ウクライナのゼレンスキー大統領は侵攻前であっても米欧が対ロ制裁に踏み切るべきだとの考えを示している。
ブリンケン氏は「抑止効果を失うので必要になるまで引き金を引きたくない」と語り、侵攻前に現在検討している大規模な金融・経済制裁を科すことに改めて否定的な考えを示した。
ロシアが侵攻すれば、安全保障や経済などに関するウクライナ支援を倍増するとも語った。米政府はこれまでも対戦車ミサイルのジャベリンや警戒艇、弾薬などを供与してきた。
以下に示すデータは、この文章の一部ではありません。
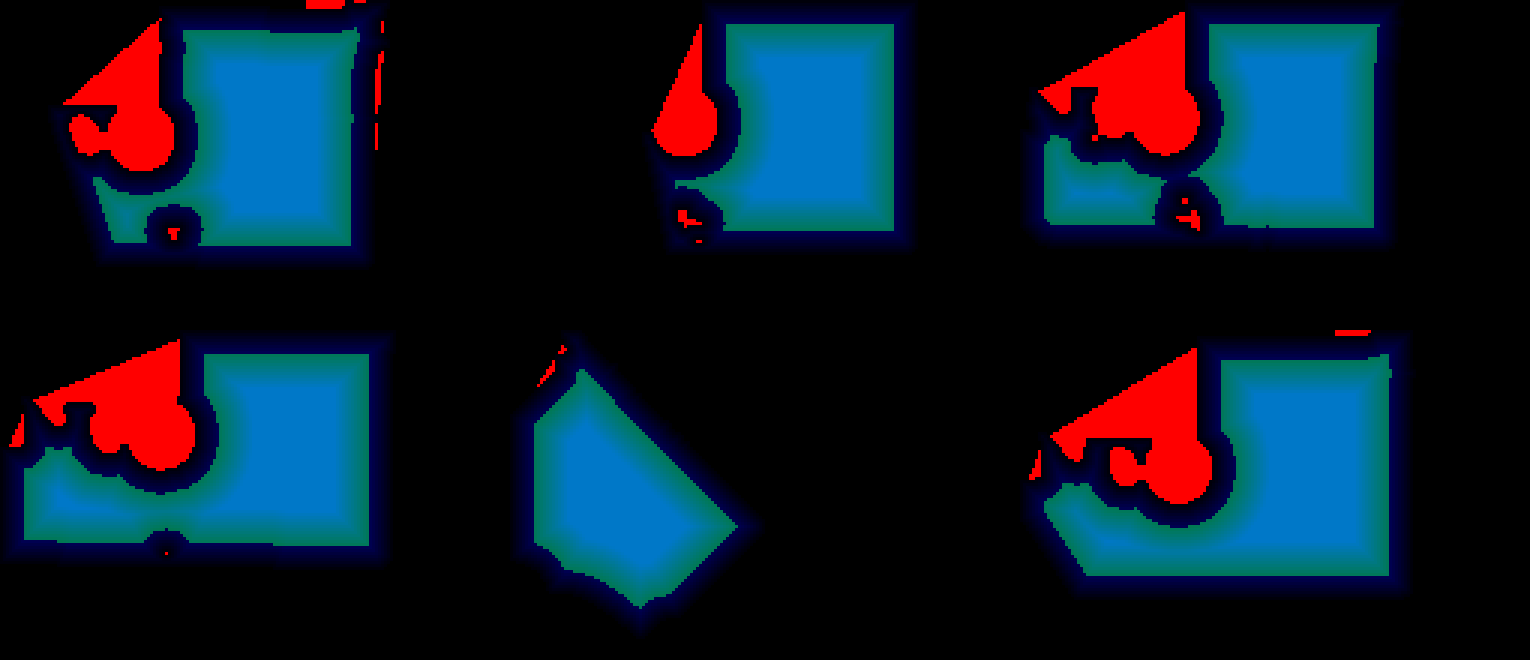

さらに強化する方針だが、NATOに加盟していないウクライナへの防衛義務はなく、軍派遣は否定する。
ロシアは20日、同日に終了予定だったベラルーシとの合同軍事演習の延長を決めた。終了後にベラルーシから撤収するはずだった推定3万人規模のロシア軍は展開を継続する。
ウクライナ北方のベラルーシ国境から100キロメートルほどに位置する首都キエフを攻撃するシナリオを想定しているとの見方があり、米政府は注視していた。
米ブルームバーグ通信によると、米国は同盟国にロシアが首都キエフだけでなく複数の都市を攻撃対象にしている可能性があると伝えた。北東部や南部も標的にしているおそれがある。